School day or snow day? Durham, Halton and Niagara school boards waiting to decide


Published January 17, 2022 at 11:29 pm

Schoolchildren and parents went to bed on Monday night without knowing if they’ll have their first in-person school day of the calendar year.

Due to the volume of snow that fell across Southern Ontario, school boards for the Durham, Halton and Niagara regions are not sure if the buses will be running tomorrow morning (Jan. 18). Several have not made a definitive decision about whether to have in-person learning, or switch to remote learning. Children have been doing the latter since Jan. 5, when they came back from a holiday break break that was slightly extended by the Omicron-fed fifth wave of the COVID-19 pandemic. Monday was to have been their first day in class since Dec. 17, exactly one month earlier.

Here is the latest information from all three regions’ major school boards.

Durham Region

The area’s Catholic board advises that school buses may be cancelled. Parents can check Durham Student Transportion Services to see if their bus is running. There was no further indication about contingency plans for students who are stranded.

The Durham District public board (DDSB) said it was “monitoring potential snow impacts on school (and) bus operations.” It said it would announce early Tuesday whether it was closing schools, or shifting students to remote learning.

“Should any decision be made to close in-person schools or shift to other modes of learning, we will post on DDSB social media & websites,” the DDSB stated.

Halton Region

It appears there will be some school cancellations down along the northwest shore of Lake Ontario. Both the Catholic and public board in Halton Region, which comprises Burlington, Oakville, Milton and Halton Hills, encouraged parents to review reminders regarding potential closures or bus cancellations and delays.

Halton District School Board did not publicly announce any cancellations, but there were reports in Toronto-based media that it is cancelling all instruction, including virtual. A Twitter user, responding to the Halton Catholic board’s account, also said they had already received notification of bus cancellations across transportation zones 1, 2, 3.
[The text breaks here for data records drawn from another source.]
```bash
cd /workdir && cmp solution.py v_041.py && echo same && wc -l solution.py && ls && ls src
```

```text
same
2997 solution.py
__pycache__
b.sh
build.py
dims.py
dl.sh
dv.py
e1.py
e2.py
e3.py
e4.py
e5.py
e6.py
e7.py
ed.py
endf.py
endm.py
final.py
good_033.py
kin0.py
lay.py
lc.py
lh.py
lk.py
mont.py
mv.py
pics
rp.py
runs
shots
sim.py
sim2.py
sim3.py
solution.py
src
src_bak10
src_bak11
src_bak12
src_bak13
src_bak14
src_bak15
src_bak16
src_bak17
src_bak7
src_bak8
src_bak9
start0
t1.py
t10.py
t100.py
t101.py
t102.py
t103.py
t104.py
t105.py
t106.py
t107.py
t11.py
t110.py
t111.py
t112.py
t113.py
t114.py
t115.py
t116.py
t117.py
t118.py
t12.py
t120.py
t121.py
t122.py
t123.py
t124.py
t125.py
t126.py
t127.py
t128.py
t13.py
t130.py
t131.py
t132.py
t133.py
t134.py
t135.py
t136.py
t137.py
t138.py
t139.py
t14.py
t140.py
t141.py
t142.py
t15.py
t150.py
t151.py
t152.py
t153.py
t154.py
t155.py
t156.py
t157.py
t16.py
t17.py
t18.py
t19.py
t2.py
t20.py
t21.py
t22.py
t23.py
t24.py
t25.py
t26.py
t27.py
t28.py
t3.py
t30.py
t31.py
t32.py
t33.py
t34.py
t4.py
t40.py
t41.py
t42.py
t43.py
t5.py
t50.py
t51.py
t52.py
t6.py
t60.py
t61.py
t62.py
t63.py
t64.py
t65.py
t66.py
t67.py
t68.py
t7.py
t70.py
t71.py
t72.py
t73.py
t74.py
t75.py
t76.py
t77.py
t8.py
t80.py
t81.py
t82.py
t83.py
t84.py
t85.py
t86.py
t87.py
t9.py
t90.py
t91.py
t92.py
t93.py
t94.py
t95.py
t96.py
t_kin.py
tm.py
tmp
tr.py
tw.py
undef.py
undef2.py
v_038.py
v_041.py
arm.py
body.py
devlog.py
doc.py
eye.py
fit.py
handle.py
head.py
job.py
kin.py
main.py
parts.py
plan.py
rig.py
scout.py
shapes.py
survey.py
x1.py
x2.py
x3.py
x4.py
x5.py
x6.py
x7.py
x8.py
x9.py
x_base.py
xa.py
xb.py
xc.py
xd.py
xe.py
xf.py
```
Up-to-date information may be found at

Niagara Region

The area that includes Niagara Falls, St. Catharines and Welland received up to 50 cm of snow in some areas. Both boards sent a message that amounted to, ‘if you don’t hear from us, come to school.’

Niagara’s public board held out hope for in-person learning, saying announcements on bus cancellations would come out before 6 a.m.

“If we don’t post anything, you can go to school in-person!” the District School Board of Niagara account posted on Twitter.

The Niagara Catholic school board said it would leave the decision to the morning, which is how boards treated potential snow days during the pre-COVID before times. Parents and caregivers of students would be told of a closure through email or text message.

“We’ll make a game-day decision, so be up early to get the news,” they wrote. “NEW – no phone call if the system is closed, just text or email, as well as on our website and socials. Sleep tight!”

Elsewhere in Southern Ontario, both the Catholic and public boards in Mississauga, Brampton and Peel Region are opting for remote learning on Tuesday. The two major Hamilton boards have cautioned about bus cancellations or delays, but plan to be open.

The Toronto District School Board also announced a cancellation for the second successive day.

During the COVID-19 pandemic, Ontario schoolchildren have lost more days of in-person learning than their counterparts in every other part of Canada and the United States.

School boards prioritized keeping classrooms open this fall, at the outset of a third consecutive COVID-affected school year. After classes wrapped on Dec. 17 for the holiday break and Omicron cases and hospitalizations began to rise, there was no word on in-person schooling until Dec. 31.

It took a second announcement from Premier Doug Ford on Jan. 3 to disclose that remote learning would be in place until Jan. 17. As noted, the winter storm thwarted those plans.